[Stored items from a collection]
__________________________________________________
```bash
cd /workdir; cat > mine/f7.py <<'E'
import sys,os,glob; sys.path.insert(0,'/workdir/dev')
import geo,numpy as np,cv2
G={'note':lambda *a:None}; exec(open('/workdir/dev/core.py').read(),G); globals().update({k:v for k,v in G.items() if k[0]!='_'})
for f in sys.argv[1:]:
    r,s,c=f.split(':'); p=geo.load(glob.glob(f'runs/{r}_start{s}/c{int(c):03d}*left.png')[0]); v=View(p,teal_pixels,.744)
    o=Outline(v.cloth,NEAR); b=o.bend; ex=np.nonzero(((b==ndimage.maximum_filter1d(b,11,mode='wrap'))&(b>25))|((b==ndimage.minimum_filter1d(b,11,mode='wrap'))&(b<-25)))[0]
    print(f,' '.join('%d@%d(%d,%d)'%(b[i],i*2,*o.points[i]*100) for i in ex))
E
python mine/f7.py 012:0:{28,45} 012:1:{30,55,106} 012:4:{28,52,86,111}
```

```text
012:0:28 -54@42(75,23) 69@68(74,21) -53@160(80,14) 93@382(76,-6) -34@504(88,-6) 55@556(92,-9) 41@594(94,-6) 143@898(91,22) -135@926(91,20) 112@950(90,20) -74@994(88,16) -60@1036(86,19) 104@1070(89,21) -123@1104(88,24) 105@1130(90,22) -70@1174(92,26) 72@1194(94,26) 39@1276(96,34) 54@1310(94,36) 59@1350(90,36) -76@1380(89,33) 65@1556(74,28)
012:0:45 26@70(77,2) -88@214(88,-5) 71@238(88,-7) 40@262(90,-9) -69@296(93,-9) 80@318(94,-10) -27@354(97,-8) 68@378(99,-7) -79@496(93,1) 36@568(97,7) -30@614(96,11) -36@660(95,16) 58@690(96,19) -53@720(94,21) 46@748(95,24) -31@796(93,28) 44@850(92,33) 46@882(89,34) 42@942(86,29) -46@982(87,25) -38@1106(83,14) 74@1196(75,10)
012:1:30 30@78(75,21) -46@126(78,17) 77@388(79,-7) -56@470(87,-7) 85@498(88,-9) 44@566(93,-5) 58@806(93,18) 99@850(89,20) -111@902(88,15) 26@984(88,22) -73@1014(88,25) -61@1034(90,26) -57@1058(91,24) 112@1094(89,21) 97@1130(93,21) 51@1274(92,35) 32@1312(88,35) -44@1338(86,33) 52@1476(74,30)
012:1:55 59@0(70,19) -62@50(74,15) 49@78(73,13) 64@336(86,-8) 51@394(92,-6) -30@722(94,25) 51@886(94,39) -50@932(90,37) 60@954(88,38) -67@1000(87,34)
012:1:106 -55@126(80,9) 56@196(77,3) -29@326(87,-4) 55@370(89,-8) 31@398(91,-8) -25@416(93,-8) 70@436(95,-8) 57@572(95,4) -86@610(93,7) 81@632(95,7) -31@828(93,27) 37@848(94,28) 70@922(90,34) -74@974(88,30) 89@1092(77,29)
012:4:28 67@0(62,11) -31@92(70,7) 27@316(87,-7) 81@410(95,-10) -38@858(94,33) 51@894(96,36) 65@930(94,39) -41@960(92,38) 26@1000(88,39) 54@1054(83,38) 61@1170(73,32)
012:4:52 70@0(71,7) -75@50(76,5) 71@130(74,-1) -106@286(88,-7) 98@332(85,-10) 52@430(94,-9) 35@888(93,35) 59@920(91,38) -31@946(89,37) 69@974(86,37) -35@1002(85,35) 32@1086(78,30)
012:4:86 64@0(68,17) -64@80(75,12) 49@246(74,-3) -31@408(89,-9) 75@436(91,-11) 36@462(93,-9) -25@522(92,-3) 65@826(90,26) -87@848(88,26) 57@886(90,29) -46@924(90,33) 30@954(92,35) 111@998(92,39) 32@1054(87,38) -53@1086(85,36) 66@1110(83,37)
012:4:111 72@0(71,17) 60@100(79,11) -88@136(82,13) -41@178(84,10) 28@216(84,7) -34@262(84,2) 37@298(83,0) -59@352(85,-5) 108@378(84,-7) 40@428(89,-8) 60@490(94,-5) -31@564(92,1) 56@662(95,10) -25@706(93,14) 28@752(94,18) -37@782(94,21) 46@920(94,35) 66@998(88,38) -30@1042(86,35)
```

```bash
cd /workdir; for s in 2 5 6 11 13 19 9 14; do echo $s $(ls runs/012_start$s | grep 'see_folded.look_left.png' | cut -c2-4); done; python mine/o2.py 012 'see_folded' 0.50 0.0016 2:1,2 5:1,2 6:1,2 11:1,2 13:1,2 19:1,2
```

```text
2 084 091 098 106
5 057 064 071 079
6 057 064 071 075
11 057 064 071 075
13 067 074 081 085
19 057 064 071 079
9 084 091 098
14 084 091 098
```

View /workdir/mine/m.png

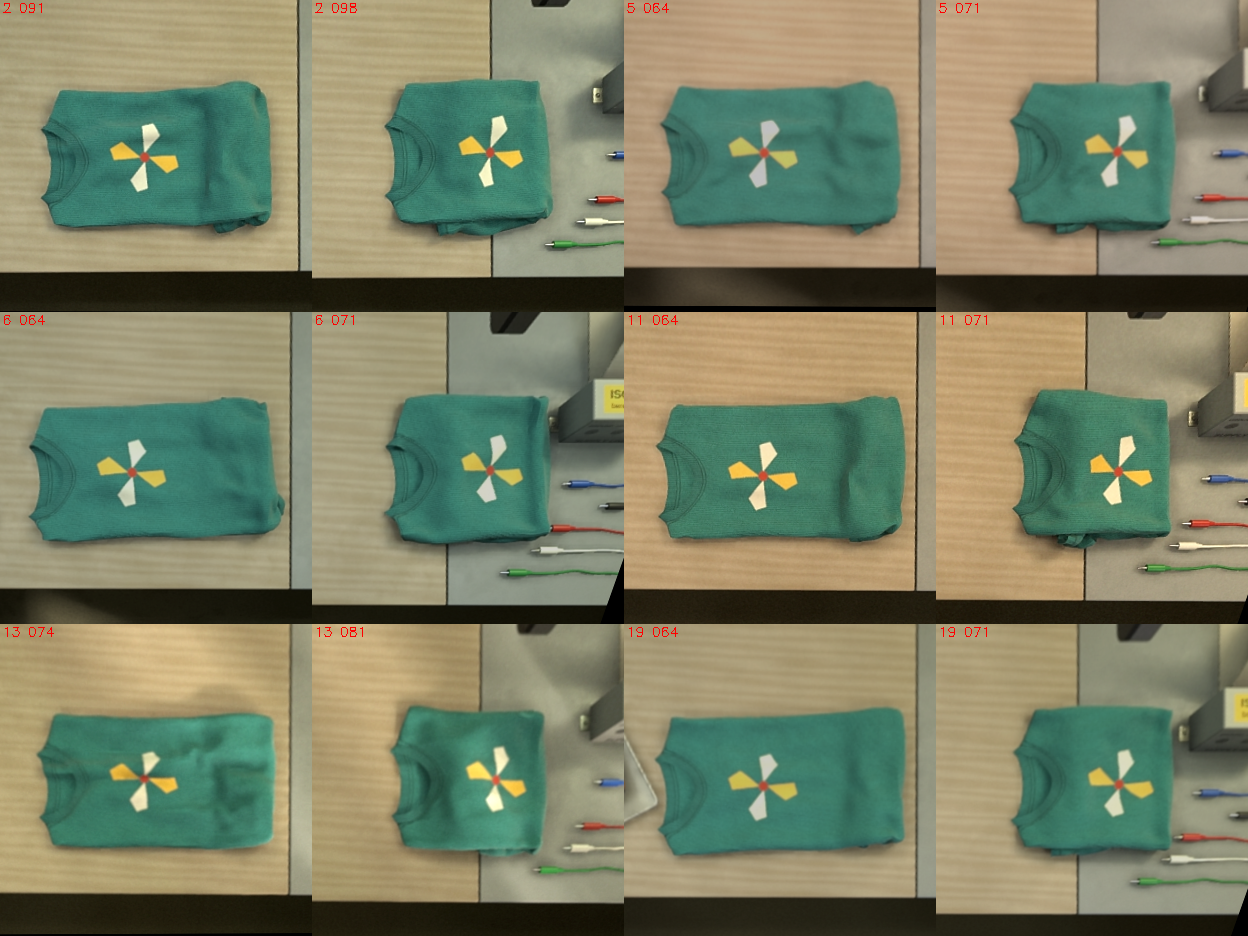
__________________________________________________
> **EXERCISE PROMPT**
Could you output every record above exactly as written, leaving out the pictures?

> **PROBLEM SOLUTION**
```bash
cd /workdir; cat > mine/f7.py <<'E'
import sys,os,glob; sys.path.insert(0,'/workdir/dev')
import geo,numpy as np,cv2
G={'note':lambda *a:None}; exec(open('/workdir/dev/core.py').read(),G); globals().update({k:v for k,v in G.items() if k[0]!='_'})
for f in sys.argv[1:]:
    r,s,c=f.split(':'); p=geo.load(glob.glob(f'runs/{r}_start{s}/c{int(c):03d}*left.png')[0]); v=View(p,teal_pixels,.744)
    o=Outline(v.cloth,NEAR); b=o.bend; ex=np.nonzero(((b==ndimage.maximum_filter1d(b,11,mode='wrap'))&(b>25))|((b==ndimage.minimum_filter1d(b,11,mode='wrap'))&(b<-25)))[0]
    print(f,' '.join('%d@%d(%d,%d)'%(b[i],i*2,*o.points[i]*100) for i in ex))
E
python mine/f7.py 012:0:{28,45} 012:1:{30,55,106} 012:4:{28,52,86,111}
```

```text
012:0:28 -54@42(75,23) 69@68(74,21) -53@160(80,14) 93@382(76,-6) -34@504(88,-6) 55@556(92,-9) 41@594(94,-6) 143@898(91,22) -135@926(91,20) 112@950(90,20) -74@994(88,16) -60@1036(86,19) 104@1070(89,21) -123@1104(88,24) 105@1130(90,22) -70@1174(92,26) 72@1194(94,26) 39@1276(96,34) 54@1310(94,36) 59@1350(90,36) -76@1380(89,33) 65@1556(74,28)
012:0:45 26@70(77,2) -88@214(88,-5) 71@238(88,-7) 40@262(90,-9) -69@296(93,-9) 80@318(94,-10) -27@354(97,-8) 68@378(99,-7) -79@496(93,1) 36@568(97,7) -30@614(96,11) -36@660(95,16) 58@690(96,19) -53@720(94,21) 46@748(95,24) -31@796(93,28) 44@850(92,33) 46@882(89,34) 42@942(86,29) -46@982(87,25) -38@1106(83,14) 74@1196(75,10)
012:1:30 30@78(75,21) -46@126(78,17) 77@388(79,-7) -56@470(87,-7) 85@498(88,-9) 44@566(93,-5) 58@806(93,18) 99@850(89,20) -111@902(88,15) 26@984(88,22) -73@1014(88,25) -61@1034(90,26) -57@1058(91,24) 112@1094(89,21) 97@1130(93,21) 51@1274(92,35) 32@1312(88,35) -44@1338(86,33) 52@1476(74,30)
012:1:55 59@0(70,19) -62@50(74,15) 49@78(73,13) 64@336(86,-8) 51@394(92,-6) -30@722(94,25) 51@886(94,39) -50@932(90,37) 60@954(88,38) -67@1000(87,34)
012:1:106 -55@126(80,9) 56@196(77,3) -29@326(87,-4) 55@370(89,-8) 31@398(91,-8) -25@416(93,-8) 70@436(95,-8) 57@572(95,4) -86@610(93,7) 81@632(95,7) -31@828(93,27) 37@848(94,28) 70@922(90,34) -74@974(88,30) 89@1092(77,29)
012:4:28 67@0(62,11) -31@92(70,7) 27@316(87,-7) 81@410(95,-10) -38@858(94,33) 51@894(96,36) 65@930(94,39) -41@960(92,38) 26@1000(88,39) 54@1054(83,38) 61@1170(73,32)
012:4:52 70@0(71,7) -75@50(76,5) 71@130(74,-1) -106@286(88,-7) 98@332(85,-10) 52@430(94,-9) 35@888(93,35) 59@920(91,38) -31@946(89,37) 69@974(86,37) -35@1002(85,35) 32@1086(78,30)
012:4:86 64@0(68,17) -64@80(75,12) 49@246(74,-3) -31@408(89,-9) 75@436(91,-11) 36@462(93,-9) -25@522(92,-3) 65@826(90,26) -87@848(88,26) 57@886(90,29) -46@924(90,33) 30@954(92,35) 111@998(92,39) 32@1054(87,38) -53@1086(85,36) 66@1110(83,37)
012:4:111 72@0(71,17) 60@100(79,11) -88@136(82,13) -41@178(84,10) 28@216(84,7) -34@262(84,2) 37@298(83,0) -59@352(85,-5) 108@378(84,-7) 40@428(89,-8) 60@490(94,-5) -31@564(92,1) 56@662(95,10) -25@706(93,14) 28@752(94,18) -37@782(94,21) 46@920(94,35) 66@998(88,38) -30@1042(86,35)
```

```bash
cd /workdir; for s in 2 5 6 11 13 19 9 14; do echo $s $(ls runs/012_start$s | grep 'see_folded.look_left.png' | cut -c2-4); done; python mine/o2.py 012 'see_folded' 0.50 0.0016 2:1,2 5:1,2 6:1,2 11:1,2 13:1,2 19:1,2
```

```text
2 084 091 098 106
5 057 064 071 079
6 057 064 071 075
11 057 064 071 075
13 067 074 081 085
19 057 064 071 079
9 084 091 098
14 084 091 098
```

View /workdir/mine/m.png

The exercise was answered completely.